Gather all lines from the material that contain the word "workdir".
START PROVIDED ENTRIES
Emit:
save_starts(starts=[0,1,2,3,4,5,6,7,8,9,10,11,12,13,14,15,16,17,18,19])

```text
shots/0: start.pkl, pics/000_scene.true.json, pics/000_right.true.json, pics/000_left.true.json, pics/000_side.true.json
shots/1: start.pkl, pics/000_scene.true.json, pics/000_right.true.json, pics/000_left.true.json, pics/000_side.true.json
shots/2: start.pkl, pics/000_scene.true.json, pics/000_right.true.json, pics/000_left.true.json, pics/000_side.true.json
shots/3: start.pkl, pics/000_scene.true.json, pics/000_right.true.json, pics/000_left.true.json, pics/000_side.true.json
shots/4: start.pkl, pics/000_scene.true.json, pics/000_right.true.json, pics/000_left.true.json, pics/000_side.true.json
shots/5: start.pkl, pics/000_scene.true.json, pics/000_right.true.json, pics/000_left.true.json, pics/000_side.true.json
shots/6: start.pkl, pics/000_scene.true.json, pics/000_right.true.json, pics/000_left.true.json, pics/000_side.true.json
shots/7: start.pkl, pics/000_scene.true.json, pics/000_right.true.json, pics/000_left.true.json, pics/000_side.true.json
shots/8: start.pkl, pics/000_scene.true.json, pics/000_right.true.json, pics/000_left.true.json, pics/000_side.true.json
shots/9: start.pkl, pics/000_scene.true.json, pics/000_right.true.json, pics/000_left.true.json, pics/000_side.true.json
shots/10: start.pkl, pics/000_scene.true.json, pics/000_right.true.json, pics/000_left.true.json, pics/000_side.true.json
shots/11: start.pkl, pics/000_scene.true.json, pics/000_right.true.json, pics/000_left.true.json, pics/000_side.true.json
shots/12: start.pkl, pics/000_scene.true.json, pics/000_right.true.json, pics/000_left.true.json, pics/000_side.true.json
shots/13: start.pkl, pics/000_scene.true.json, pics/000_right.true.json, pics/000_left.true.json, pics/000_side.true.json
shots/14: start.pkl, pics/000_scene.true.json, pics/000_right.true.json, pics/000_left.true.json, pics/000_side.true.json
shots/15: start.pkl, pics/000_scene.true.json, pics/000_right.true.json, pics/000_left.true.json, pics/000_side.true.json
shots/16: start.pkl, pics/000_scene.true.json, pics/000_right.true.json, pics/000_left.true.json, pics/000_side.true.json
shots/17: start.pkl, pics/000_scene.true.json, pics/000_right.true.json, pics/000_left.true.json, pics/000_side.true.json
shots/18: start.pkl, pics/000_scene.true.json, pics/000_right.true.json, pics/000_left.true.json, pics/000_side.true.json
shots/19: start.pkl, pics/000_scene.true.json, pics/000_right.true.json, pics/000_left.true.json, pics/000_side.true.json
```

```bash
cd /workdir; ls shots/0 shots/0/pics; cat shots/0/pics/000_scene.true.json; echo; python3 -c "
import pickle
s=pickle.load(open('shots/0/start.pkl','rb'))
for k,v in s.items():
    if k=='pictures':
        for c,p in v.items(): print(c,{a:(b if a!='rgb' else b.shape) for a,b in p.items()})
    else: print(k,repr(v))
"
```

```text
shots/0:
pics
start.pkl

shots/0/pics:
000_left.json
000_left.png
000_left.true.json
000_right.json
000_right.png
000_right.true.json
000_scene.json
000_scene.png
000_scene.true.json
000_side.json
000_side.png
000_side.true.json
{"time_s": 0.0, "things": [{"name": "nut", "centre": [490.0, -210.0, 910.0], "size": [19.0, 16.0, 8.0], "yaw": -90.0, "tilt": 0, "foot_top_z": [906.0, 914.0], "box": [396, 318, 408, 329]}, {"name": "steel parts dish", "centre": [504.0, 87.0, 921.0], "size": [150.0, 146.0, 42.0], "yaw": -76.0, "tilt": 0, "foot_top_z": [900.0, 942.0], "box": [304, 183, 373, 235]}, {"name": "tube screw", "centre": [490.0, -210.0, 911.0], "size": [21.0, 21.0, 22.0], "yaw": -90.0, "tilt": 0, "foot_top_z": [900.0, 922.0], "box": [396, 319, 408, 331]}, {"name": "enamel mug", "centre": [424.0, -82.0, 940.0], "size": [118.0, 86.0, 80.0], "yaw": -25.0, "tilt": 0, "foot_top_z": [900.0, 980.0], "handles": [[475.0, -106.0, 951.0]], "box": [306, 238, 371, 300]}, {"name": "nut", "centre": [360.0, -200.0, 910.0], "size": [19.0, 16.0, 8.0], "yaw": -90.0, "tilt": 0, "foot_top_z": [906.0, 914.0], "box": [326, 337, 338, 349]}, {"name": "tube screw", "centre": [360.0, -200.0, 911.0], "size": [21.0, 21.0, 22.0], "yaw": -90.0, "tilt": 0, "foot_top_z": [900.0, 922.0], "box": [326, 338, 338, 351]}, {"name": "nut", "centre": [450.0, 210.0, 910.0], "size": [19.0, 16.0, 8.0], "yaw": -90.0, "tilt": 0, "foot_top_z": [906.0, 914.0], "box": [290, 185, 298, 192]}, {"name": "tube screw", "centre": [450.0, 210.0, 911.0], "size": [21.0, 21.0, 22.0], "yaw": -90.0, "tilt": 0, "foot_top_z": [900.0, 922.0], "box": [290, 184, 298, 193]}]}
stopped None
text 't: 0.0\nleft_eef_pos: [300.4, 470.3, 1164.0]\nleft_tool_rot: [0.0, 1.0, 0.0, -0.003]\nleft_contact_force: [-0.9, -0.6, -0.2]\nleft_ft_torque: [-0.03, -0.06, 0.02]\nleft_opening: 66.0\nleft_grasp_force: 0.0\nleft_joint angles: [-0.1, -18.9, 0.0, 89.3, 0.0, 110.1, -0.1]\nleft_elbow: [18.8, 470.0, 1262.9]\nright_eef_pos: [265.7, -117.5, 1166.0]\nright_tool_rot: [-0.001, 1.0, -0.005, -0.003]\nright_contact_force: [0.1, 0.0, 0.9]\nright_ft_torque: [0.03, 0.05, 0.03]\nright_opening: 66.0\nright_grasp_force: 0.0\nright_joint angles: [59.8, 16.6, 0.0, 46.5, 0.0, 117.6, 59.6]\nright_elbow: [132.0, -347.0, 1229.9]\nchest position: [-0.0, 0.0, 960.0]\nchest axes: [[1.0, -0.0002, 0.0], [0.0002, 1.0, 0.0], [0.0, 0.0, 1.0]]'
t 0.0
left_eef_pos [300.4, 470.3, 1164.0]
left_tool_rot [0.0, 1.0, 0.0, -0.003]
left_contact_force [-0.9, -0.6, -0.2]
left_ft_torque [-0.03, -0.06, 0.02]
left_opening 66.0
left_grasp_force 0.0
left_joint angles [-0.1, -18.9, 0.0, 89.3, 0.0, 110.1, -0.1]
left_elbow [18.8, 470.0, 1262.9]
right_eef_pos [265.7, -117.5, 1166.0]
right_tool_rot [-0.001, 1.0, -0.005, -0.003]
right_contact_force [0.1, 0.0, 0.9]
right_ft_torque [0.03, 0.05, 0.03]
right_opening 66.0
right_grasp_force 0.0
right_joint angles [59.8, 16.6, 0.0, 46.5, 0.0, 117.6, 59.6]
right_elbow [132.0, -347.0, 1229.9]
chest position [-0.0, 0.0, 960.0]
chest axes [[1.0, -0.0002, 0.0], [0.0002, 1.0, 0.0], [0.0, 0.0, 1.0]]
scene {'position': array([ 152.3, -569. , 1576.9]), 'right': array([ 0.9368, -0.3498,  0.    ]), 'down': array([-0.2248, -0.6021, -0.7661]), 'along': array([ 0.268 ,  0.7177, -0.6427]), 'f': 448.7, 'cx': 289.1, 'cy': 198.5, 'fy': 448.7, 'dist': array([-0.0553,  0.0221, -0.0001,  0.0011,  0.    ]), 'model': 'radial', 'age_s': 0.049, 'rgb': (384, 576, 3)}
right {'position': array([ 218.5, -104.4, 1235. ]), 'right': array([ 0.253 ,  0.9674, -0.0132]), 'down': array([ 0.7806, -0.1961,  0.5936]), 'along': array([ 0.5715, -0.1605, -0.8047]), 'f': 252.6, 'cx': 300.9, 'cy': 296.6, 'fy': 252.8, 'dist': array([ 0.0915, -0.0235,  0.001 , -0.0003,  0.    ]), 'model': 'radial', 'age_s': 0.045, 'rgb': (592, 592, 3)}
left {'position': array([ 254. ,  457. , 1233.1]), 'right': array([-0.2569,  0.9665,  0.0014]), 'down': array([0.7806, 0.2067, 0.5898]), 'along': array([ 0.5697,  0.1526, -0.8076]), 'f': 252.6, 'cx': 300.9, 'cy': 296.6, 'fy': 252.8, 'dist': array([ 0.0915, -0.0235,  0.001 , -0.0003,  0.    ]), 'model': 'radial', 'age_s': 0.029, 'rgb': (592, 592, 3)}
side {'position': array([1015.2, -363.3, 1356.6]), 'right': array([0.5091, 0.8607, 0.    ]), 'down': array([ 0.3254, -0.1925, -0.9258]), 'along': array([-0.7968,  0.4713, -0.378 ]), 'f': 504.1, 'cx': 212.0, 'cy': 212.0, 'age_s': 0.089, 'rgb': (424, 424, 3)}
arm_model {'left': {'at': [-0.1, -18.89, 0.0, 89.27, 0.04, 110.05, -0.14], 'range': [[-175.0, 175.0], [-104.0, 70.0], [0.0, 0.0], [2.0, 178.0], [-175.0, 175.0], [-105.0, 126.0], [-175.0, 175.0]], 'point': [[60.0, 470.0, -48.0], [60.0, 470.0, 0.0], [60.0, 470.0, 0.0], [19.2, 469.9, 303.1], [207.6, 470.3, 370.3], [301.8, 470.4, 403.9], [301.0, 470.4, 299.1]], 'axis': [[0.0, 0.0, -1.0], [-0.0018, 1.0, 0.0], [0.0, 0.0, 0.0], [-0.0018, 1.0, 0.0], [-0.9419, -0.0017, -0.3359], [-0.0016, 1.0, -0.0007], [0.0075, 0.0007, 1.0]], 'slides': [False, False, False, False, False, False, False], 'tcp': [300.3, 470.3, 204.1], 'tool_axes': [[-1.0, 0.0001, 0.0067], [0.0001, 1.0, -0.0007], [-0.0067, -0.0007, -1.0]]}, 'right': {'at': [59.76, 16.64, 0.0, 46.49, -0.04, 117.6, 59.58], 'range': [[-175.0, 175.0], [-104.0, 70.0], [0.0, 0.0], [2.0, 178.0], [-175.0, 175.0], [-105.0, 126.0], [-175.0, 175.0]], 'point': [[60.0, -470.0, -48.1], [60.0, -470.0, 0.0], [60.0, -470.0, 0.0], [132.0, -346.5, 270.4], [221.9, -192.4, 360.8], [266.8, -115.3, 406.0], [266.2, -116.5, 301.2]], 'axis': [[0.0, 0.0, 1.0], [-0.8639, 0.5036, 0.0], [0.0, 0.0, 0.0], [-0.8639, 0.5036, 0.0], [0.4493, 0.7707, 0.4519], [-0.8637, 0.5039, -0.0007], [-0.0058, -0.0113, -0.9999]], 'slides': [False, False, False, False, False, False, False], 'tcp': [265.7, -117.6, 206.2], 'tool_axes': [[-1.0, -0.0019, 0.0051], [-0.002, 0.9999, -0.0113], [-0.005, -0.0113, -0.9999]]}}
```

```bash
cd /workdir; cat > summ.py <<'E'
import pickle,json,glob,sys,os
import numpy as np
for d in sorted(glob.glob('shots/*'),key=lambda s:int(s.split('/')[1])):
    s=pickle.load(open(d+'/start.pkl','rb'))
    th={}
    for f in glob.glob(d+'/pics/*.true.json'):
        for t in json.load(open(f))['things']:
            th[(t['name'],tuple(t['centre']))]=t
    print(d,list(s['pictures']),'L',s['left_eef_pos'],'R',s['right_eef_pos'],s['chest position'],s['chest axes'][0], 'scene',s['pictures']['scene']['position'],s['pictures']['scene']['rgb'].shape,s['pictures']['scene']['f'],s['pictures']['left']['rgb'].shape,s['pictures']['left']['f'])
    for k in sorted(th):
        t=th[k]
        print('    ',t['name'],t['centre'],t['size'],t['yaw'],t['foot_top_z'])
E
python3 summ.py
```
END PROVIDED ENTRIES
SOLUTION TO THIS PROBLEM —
cd /workdir; ls shots/0 shots/0/pics; cat shots/0/pics/000_scene.true.json; echo; python3 -c "
cd /workdir; cat > summ.py <<'E'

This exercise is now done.